You only have to peer into the comments section any any online article (not just sport) to see how callous and unforgiving apparently polite, middle-class society has become. It's hard not to have the sneaking suspicion that our devaluing of others thinly veils the way we've devalued ourselves. 

The way out of this is to detach our value from our pay and work. So, take Rasmus Højlund, transferred to Manchester United in 2023 for £64million. I would argue his worth is a lot more than £64 million. But that is because his performance, for this exercise, is irrelevant. This is not a new notion. For millennia, the Christian notion of grace is not only the entry-point of faith, but the operating system, with perfect performance already having been achieved by a saviour. The 'ultimate price', paid by God, is of such immeasurable worth and value that Rasmus, or any of us, are worth significantly more than £64million. 
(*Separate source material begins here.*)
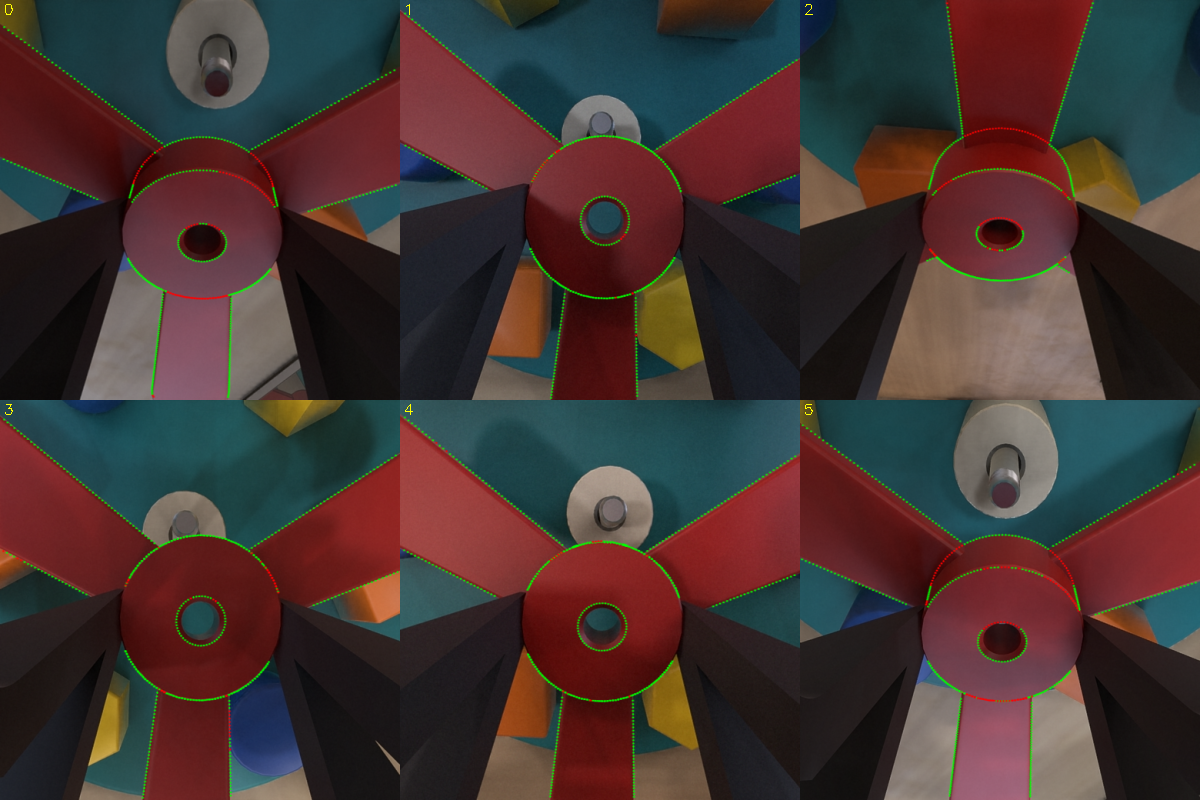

But then the problem arises that Christians can still struggle with feeling like an expensive disappointment, unable to live up to the spiritual 'transfer fee'. Is it really worth me accepting the biblical claims of the price paid by Jesus on the cross if I just pile on guilt? Well, if you feel like a star signing, you've probably missed the point. But equally, if you feel like a flop, there's the need to recognise that value and worth was never rooted in your performance in the first place. There's a very different set of rules. It's not a zero-sum game of competition where players and managers are ruthlessly eliminated. The Bible paints the picture of a God not so much ruthless as he is reckless. 

When Jesus tells the parable of the prodigal son, squandering his father's wealth, only to be welcomed, restored and celebrated with open arms, the word 'prodigal' that's been attached to this parable even more appropriately describes the father: 'recklessly extravagant' and 'having spent everything'. Whatever our own estimations – or those of others – actually don't matter. £64million might feel like an absurd and unreal amount of money – but it isn't Monopoly money. Those figures have actually been transferred. And just because we can't see or feel the price that has been paid, doesn't make it any less real or consequential. Not only is your guilt traded away from you, but your rights to self-judge.